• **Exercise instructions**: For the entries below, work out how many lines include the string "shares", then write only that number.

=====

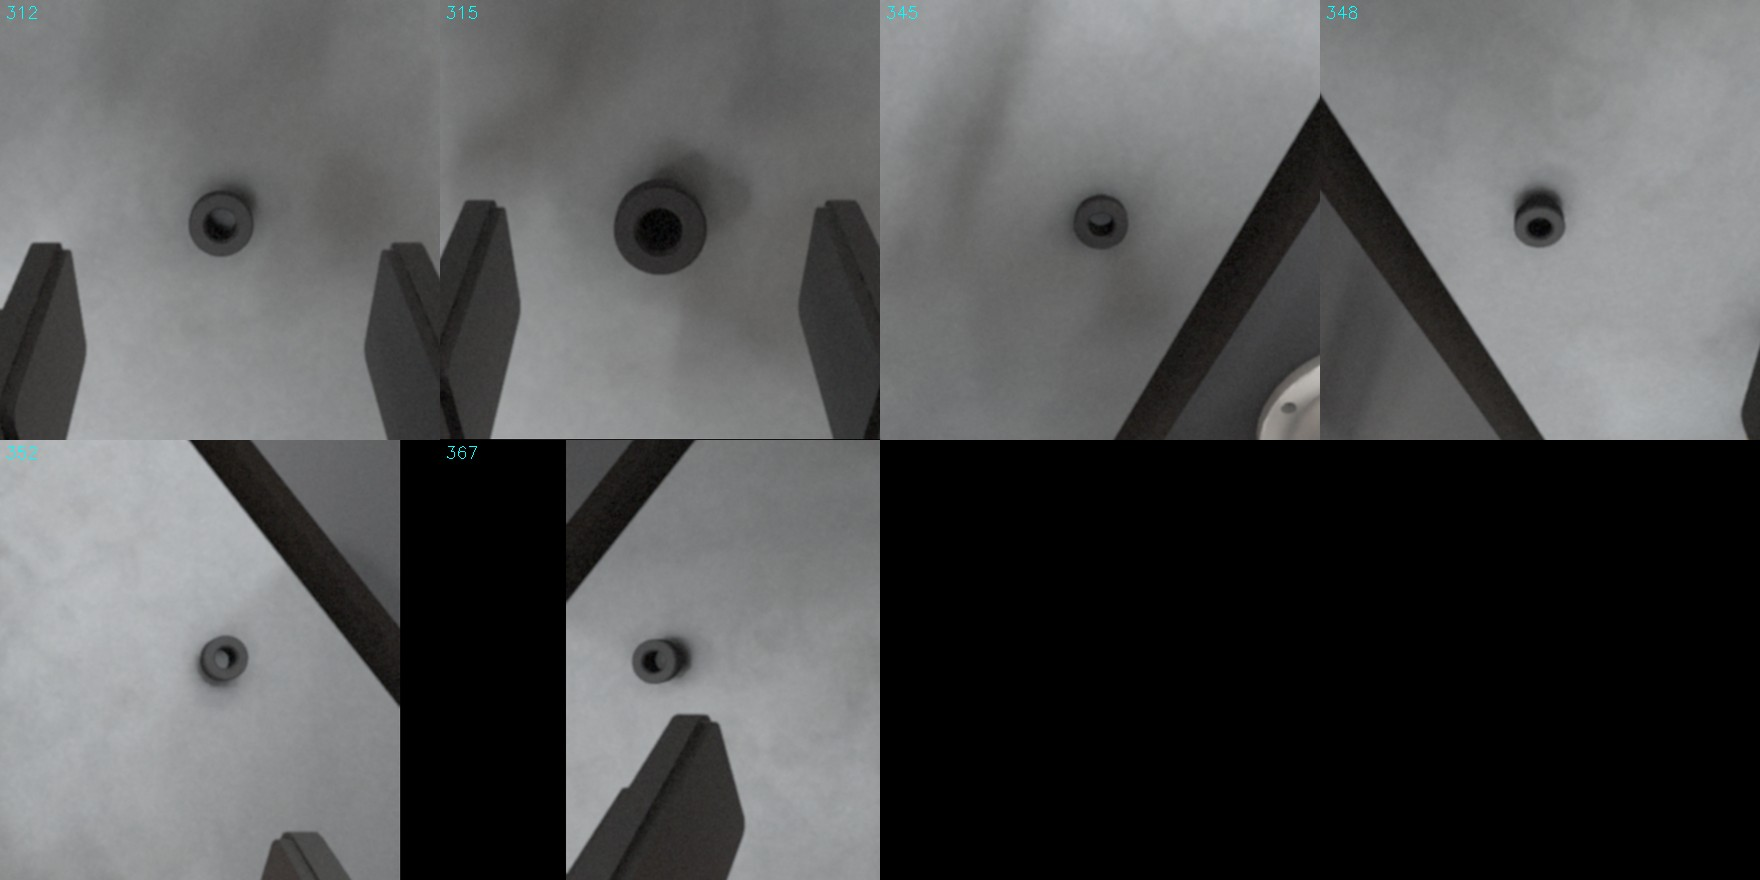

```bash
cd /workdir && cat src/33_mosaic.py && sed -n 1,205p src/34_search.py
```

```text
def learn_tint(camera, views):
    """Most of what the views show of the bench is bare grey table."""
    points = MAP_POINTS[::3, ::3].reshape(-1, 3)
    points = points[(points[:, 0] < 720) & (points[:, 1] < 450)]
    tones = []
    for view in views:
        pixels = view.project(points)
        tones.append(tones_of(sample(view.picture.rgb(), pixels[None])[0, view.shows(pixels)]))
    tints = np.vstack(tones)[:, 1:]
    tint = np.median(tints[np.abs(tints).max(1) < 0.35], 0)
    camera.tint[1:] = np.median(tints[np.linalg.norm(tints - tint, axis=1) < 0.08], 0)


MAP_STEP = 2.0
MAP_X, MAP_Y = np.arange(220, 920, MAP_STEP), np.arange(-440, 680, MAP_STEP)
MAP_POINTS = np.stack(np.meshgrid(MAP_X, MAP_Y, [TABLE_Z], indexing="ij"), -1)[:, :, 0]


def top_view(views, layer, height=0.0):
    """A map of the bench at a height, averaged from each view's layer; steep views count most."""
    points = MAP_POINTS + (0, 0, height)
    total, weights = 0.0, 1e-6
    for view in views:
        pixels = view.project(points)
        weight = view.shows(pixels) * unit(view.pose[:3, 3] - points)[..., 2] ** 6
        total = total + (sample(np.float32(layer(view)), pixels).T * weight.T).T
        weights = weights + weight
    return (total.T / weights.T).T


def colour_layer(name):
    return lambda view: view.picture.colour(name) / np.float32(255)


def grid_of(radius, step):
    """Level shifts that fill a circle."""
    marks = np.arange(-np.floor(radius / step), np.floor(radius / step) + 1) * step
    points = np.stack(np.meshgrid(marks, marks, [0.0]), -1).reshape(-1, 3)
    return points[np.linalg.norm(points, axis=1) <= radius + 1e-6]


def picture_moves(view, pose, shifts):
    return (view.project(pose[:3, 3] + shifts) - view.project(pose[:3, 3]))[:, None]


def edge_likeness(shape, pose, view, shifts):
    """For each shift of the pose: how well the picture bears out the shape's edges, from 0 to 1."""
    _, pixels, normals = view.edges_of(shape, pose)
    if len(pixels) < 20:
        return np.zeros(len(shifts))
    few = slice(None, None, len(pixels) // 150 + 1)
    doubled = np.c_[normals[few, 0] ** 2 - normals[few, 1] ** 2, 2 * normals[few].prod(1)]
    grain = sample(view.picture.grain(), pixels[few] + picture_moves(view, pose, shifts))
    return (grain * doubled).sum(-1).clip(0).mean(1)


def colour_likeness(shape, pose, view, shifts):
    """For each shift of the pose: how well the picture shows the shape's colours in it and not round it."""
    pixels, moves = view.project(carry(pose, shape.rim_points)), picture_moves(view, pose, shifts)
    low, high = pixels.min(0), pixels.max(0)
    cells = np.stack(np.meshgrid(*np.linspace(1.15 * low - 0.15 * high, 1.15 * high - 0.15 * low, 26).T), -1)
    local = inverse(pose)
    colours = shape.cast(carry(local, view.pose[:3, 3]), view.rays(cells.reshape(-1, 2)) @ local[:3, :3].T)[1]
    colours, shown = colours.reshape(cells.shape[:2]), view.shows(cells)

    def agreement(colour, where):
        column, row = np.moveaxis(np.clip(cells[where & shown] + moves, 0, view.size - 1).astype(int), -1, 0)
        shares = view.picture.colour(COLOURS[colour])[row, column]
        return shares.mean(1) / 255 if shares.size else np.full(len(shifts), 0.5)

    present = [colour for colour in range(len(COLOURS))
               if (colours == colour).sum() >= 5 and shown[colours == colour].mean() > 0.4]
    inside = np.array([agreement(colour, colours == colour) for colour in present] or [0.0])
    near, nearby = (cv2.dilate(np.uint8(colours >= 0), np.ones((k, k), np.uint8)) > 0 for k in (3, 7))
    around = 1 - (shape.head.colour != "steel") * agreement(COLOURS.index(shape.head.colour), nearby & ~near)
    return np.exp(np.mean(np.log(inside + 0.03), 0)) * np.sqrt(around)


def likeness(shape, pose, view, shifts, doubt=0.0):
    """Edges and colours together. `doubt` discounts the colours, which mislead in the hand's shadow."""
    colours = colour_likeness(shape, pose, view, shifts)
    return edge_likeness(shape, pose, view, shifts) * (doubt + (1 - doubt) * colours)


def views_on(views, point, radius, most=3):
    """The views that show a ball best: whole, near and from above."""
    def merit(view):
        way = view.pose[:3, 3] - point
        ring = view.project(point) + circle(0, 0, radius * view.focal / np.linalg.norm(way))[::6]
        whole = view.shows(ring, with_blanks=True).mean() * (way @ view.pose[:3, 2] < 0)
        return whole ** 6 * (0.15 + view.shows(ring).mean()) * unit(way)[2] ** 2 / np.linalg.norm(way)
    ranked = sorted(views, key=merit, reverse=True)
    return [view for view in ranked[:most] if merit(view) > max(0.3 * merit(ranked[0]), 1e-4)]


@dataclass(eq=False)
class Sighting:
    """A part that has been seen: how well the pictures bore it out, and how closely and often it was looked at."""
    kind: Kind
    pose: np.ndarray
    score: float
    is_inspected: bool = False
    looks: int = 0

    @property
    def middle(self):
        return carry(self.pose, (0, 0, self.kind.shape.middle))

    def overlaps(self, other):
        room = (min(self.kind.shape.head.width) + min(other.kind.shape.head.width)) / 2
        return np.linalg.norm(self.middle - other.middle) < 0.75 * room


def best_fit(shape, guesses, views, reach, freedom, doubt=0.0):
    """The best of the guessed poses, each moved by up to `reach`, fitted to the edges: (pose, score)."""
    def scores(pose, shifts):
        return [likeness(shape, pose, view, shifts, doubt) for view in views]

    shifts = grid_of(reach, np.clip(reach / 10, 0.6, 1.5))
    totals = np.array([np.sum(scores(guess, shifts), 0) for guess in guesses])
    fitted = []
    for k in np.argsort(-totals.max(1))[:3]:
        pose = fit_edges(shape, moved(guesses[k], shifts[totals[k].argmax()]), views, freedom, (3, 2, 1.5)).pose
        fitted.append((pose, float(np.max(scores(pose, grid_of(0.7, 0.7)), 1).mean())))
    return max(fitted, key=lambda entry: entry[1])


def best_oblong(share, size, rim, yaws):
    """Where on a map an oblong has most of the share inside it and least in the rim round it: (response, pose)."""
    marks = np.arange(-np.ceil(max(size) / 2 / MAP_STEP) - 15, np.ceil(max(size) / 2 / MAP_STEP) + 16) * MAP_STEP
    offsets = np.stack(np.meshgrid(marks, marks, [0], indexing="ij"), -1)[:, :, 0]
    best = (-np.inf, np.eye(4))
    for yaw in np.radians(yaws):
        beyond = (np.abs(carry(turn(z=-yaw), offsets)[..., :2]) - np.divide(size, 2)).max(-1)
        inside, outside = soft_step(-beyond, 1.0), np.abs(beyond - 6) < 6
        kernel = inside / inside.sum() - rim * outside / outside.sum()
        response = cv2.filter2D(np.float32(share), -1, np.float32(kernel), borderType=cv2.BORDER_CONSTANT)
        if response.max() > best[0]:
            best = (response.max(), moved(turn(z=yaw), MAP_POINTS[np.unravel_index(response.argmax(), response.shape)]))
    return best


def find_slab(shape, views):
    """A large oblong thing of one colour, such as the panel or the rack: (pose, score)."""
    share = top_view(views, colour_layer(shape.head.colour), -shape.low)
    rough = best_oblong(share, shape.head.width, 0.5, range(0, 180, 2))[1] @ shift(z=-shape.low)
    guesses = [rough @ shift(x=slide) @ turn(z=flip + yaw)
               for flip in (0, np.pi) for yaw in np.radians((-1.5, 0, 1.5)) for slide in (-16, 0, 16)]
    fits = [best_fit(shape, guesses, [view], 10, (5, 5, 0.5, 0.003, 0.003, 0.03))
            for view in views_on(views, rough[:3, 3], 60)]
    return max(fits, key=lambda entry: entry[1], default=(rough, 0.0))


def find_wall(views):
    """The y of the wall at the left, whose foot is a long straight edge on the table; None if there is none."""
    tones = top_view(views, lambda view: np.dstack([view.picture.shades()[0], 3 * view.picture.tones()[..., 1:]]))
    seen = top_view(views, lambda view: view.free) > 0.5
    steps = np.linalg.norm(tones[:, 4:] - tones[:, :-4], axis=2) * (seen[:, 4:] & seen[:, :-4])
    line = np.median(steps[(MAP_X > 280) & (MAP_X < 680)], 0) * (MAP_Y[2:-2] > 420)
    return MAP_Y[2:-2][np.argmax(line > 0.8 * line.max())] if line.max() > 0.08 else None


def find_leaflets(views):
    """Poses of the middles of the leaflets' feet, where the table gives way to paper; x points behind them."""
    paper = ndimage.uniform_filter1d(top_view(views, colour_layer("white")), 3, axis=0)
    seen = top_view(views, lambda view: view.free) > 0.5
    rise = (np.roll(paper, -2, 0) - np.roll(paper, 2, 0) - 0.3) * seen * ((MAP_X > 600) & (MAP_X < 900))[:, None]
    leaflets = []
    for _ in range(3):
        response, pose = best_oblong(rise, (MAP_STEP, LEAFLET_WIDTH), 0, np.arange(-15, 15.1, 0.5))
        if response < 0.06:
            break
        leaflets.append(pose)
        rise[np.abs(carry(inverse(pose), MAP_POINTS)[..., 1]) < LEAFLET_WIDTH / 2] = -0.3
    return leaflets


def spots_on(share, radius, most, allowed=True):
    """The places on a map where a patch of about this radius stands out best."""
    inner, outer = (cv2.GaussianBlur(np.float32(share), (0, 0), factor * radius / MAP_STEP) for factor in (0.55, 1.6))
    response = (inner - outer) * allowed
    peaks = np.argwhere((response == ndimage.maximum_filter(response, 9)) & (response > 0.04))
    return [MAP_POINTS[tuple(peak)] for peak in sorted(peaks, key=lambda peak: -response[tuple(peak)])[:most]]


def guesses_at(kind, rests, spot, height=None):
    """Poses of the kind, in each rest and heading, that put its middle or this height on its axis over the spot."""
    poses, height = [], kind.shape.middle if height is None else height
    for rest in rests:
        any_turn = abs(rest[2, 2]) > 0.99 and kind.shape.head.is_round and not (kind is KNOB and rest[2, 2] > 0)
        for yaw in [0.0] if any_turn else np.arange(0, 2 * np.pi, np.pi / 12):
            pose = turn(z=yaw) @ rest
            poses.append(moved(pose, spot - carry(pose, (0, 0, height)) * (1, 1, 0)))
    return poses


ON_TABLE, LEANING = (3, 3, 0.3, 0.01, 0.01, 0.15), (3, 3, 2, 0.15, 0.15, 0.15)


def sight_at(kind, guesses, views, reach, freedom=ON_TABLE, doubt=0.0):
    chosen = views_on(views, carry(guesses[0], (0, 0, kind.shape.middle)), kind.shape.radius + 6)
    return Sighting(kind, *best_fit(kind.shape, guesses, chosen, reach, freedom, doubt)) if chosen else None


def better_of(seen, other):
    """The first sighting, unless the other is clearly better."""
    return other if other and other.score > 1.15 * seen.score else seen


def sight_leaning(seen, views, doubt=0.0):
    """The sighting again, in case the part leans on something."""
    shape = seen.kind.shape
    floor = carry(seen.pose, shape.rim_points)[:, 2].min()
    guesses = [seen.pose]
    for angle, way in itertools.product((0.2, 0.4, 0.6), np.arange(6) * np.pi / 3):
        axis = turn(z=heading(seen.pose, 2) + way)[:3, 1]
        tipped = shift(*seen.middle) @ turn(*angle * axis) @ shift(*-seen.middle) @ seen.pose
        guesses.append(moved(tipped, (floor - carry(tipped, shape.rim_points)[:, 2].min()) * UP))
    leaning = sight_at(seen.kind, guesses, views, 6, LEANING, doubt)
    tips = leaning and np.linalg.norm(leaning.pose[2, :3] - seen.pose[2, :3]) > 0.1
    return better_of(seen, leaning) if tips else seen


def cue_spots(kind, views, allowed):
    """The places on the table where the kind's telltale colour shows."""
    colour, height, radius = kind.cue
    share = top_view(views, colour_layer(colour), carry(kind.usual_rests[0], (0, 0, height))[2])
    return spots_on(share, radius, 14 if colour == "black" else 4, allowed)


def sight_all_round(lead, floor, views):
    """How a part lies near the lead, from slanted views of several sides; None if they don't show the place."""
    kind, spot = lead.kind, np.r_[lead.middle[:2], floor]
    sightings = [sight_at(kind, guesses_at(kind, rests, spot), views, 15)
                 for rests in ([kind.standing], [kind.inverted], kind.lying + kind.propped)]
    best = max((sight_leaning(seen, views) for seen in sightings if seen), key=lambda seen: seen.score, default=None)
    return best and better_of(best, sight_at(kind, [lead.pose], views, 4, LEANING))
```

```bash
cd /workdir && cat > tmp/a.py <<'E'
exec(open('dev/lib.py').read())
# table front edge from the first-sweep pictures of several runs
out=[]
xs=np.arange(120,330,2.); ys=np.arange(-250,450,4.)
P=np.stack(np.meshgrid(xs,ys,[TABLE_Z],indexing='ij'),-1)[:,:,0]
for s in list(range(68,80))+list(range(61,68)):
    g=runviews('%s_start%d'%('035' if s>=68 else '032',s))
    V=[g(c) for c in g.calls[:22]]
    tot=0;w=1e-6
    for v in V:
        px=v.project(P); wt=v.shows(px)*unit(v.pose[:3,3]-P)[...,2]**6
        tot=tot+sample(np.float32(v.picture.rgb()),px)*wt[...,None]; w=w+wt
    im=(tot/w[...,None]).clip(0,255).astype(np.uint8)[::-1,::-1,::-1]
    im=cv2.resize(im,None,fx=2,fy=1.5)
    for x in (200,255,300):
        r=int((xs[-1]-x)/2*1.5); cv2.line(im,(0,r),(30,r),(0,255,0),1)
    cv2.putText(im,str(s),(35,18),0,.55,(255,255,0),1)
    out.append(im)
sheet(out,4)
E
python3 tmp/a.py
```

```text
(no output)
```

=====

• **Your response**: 2